Firstly, establish funding classification support and management model to allocate funds efficiently. Universities and colleges can serve the country and society more effectively, and enhance social recognition and international influence.
Secondly, establish short-term, medium-term, and long-term classified evaluation system based on achievements of discipline construction, quality of talent cultivation, international influence, national serving strategies, etc. Concentrate resources on constructing outstanding and advantageous disciplines to drive the development of universities and colleges.
Thirdly, create University and College Community to form strong alliance and collaboration among universities and colleges, and to avoid homogenization.
Fourthly, encourage to construct interdisciplinary Integration in universities and colleges. Promote the mutual development of disciplines.

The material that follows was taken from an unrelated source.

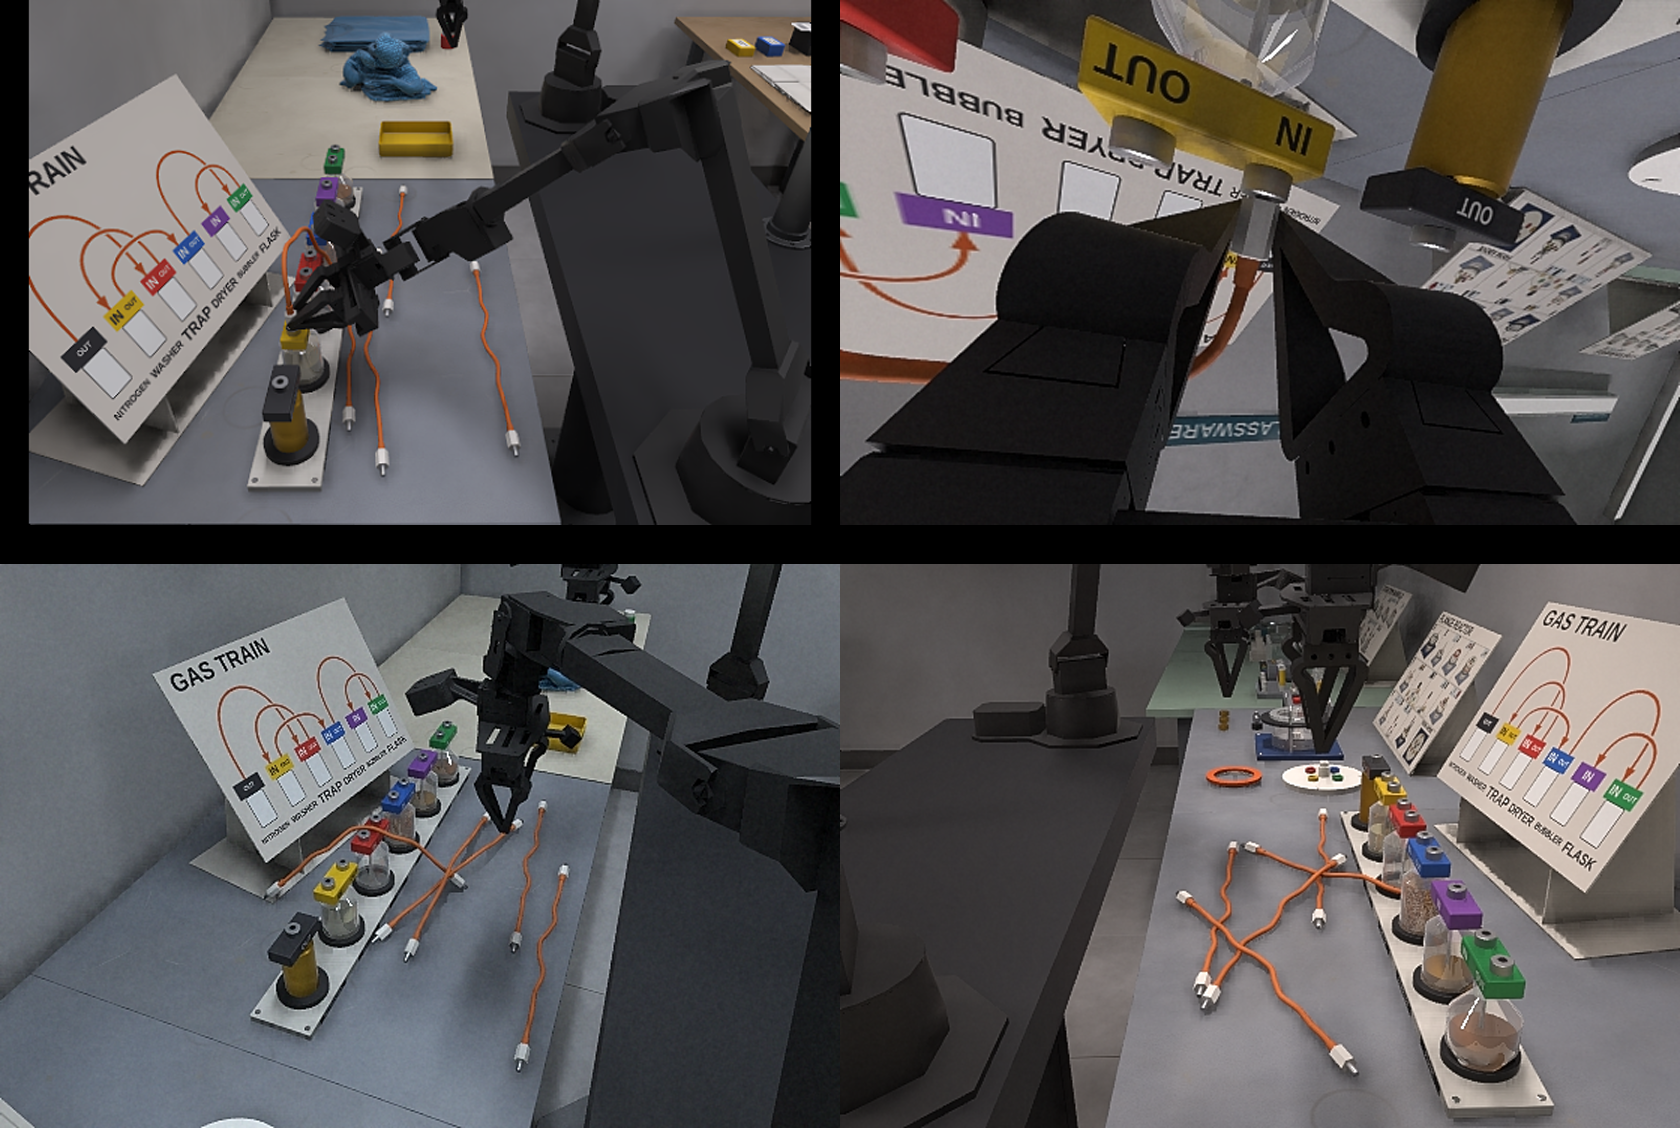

The clustering analysis of classified performance evaluation of higher education is in initial stage. The relevant work is under exploration. It lacks effective reference and experience, and needs more knowledge to support. As far as the algorithm is concerned, latest data of continuous five years are collected from 2017 to 2021. It evaluates the performance of universities within one certain period of time. In the future, a rolling five-year period is considered to evaluate the performance of universities and colleges more dynamically and sustainably. In addition, we will take further research on outlier in clustering algorithm to make the clustering of universities and colleges more scientifically. The complexity of the algorithm is considered be reduced in the future.”
Round 2
Reviewer 1 Report
Thank you for revising your article. The authors did a good effort to improve their work. In present form the paper has acquired more strength and effectiveness. So, it can be published.